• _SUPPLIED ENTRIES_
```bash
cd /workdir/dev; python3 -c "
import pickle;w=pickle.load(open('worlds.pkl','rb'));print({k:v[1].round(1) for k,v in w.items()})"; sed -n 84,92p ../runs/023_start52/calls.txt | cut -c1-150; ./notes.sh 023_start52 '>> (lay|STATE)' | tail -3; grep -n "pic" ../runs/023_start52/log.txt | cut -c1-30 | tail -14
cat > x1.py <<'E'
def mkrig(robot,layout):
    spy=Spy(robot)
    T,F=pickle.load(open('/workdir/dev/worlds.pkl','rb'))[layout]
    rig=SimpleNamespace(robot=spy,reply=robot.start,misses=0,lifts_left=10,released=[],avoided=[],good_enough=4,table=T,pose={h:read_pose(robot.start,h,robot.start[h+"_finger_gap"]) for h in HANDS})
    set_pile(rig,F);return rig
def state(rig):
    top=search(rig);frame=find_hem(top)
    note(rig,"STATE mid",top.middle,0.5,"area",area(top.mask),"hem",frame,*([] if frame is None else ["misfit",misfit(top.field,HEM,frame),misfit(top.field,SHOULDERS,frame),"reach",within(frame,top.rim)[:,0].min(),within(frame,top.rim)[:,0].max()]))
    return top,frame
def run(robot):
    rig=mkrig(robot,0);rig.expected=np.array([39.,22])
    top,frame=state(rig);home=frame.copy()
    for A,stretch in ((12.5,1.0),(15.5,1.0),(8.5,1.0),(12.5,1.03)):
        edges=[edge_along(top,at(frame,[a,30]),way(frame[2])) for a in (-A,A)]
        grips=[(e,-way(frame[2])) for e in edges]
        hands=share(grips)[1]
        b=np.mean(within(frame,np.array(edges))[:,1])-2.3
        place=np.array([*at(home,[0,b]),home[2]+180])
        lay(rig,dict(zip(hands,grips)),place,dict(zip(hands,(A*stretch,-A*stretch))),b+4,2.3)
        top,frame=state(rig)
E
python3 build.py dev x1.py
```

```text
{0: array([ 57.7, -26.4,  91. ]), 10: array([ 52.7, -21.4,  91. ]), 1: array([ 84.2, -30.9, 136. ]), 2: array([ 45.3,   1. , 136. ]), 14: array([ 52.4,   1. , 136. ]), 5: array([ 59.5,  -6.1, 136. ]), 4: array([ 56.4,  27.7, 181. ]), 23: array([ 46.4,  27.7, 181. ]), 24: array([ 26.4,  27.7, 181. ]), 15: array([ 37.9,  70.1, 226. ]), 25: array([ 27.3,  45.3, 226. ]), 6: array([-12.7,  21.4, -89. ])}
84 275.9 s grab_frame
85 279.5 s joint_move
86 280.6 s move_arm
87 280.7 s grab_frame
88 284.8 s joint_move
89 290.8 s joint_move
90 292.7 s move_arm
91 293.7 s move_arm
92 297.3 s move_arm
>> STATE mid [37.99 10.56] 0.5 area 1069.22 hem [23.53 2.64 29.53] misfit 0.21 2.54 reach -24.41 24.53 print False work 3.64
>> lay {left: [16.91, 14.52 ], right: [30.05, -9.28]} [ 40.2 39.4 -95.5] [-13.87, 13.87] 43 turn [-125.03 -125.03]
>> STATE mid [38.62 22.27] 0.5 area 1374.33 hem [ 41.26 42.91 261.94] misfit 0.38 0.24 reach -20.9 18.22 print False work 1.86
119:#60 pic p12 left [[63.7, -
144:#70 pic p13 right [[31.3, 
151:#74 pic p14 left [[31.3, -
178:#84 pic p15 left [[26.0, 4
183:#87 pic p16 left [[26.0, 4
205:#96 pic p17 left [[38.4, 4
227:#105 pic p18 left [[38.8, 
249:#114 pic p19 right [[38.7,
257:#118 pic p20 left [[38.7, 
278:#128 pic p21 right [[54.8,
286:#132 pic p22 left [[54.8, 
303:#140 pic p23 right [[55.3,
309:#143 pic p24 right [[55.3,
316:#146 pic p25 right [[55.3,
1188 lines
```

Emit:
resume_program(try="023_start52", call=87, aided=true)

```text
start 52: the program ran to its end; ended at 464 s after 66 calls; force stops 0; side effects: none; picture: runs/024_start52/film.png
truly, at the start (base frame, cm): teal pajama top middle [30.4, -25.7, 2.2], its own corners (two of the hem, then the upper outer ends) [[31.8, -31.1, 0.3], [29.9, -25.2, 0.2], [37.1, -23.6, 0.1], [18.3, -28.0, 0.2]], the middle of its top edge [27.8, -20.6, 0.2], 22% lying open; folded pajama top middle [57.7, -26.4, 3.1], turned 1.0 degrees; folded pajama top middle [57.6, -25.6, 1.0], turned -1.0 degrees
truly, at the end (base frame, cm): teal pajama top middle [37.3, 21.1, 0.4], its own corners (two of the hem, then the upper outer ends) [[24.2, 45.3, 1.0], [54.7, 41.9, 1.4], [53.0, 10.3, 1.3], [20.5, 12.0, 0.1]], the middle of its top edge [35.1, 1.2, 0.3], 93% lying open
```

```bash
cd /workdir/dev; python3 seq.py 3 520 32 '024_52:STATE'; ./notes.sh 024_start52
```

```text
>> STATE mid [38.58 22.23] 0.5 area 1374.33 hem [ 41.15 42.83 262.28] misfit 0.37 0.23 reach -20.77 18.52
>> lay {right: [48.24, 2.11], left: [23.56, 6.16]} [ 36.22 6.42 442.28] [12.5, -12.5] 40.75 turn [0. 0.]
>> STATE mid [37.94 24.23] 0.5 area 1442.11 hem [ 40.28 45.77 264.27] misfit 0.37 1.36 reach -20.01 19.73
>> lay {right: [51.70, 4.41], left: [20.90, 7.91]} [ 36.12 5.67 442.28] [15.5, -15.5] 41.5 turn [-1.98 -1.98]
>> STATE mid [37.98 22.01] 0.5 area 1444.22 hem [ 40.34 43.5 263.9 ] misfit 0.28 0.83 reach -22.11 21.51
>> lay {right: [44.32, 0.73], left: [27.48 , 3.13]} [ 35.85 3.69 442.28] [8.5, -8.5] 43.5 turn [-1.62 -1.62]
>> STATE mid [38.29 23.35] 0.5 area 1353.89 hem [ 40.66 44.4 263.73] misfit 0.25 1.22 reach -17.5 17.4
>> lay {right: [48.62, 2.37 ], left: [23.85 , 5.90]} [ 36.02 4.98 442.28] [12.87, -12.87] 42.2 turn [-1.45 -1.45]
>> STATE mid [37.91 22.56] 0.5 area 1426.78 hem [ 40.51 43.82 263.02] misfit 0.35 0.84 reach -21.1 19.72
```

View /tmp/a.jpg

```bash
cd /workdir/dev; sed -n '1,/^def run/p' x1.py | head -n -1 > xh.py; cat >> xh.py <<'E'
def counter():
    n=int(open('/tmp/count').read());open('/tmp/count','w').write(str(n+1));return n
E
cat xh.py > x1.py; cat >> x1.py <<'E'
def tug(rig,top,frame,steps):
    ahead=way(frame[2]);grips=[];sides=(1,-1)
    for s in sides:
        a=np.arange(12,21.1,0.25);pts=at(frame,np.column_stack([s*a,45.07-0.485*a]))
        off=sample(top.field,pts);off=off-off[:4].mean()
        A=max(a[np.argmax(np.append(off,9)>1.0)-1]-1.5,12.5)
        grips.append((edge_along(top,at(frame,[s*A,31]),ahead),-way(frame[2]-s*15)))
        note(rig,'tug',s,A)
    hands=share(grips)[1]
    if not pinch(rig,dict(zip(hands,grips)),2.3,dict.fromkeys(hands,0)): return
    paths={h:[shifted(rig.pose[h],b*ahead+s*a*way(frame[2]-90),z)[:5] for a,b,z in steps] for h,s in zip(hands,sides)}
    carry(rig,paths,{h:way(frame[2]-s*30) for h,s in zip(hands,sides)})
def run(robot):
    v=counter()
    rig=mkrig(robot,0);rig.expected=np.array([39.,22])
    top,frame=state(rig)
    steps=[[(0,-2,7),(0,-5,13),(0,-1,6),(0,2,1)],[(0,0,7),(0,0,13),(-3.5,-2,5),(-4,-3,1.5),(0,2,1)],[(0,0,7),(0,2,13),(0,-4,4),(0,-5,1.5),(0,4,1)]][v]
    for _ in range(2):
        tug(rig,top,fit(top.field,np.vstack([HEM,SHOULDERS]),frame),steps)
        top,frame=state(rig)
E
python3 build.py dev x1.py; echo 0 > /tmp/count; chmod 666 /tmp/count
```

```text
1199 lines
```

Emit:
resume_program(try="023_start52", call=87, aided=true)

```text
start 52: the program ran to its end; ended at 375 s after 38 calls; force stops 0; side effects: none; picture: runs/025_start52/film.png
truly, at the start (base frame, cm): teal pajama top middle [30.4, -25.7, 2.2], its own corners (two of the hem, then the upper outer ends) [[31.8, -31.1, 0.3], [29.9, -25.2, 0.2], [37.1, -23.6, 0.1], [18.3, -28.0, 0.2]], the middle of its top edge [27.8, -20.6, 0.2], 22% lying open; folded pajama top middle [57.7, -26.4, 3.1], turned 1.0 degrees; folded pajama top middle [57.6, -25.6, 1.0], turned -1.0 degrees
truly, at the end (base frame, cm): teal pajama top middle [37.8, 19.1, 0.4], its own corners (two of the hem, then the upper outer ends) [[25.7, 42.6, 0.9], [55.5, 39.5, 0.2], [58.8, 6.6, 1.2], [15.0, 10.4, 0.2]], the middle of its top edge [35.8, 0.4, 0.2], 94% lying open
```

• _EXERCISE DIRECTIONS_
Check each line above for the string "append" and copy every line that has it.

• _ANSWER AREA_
        A=max(a[np.argmax(np.append(off,9)>1.0)-1]-1.5,12.5)
        grips.append((edge_along(top,at(frame,[s*A,31]),ahead),-way(frame[2]-s*15)))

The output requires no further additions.